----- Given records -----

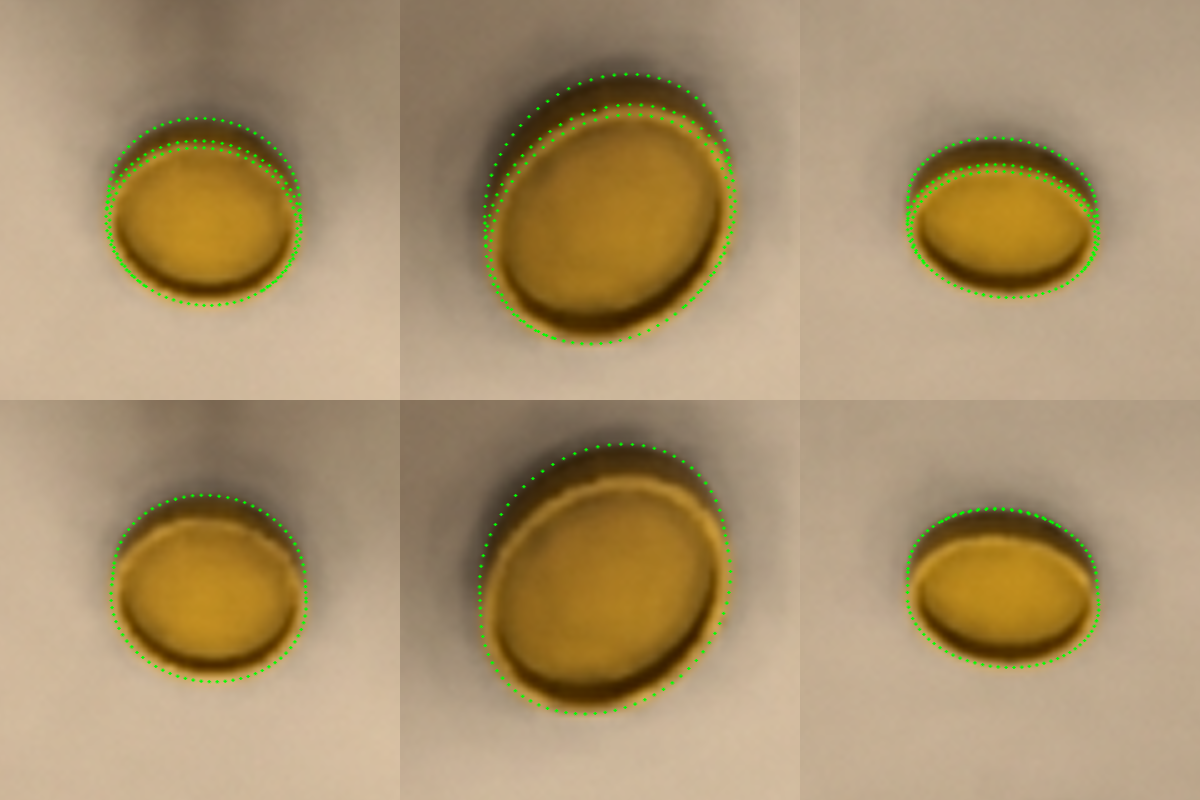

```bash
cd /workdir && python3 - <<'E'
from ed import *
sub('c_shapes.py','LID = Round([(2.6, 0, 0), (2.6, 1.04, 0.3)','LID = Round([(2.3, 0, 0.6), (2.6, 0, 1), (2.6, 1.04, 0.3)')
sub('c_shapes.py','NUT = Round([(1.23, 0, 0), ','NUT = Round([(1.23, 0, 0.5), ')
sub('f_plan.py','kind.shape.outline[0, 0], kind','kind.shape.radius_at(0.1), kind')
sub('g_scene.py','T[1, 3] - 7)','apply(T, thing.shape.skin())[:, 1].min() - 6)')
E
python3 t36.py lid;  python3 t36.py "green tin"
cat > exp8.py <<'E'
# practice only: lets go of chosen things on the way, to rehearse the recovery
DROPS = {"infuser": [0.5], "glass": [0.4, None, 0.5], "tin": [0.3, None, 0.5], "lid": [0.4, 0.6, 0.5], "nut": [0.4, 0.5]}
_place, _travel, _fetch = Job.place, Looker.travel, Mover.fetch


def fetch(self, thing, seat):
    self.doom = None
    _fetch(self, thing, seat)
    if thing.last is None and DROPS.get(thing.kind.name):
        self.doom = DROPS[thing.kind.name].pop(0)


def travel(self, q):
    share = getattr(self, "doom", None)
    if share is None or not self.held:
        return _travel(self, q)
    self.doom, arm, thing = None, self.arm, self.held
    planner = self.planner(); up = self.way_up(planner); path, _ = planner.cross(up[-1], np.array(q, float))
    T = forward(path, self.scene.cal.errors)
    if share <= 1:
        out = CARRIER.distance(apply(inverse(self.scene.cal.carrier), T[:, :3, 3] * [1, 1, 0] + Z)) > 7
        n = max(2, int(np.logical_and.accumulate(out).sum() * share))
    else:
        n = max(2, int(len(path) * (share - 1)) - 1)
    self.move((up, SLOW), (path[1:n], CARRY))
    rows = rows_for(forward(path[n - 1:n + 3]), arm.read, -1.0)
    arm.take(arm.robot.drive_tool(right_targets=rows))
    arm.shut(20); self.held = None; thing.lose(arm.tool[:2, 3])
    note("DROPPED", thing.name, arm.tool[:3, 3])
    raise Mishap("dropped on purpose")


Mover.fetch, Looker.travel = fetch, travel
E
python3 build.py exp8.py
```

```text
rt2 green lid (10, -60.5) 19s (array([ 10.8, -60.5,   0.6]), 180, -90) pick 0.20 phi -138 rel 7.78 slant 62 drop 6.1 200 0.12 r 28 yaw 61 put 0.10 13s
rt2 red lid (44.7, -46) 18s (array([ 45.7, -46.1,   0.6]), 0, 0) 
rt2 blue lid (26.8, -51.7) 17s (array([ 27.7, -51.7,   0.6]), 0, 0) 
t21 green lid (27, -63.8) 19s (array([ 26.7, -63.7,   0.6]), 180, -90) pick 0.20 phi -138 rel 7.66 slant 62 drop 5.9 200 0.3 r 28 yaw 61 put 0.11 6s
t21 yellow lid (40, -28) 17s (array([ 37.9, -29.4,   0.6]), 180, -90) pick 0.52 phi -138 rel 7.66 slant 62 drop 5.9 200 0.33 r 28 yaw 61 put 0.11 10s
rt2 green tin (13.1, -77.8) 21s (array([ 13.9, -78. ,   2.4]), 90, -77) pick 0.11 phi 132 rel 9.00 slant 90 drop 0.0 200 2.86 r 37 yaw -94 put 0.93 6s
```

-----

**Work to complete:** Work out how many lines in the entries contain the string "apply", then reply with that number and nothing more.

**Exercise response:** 2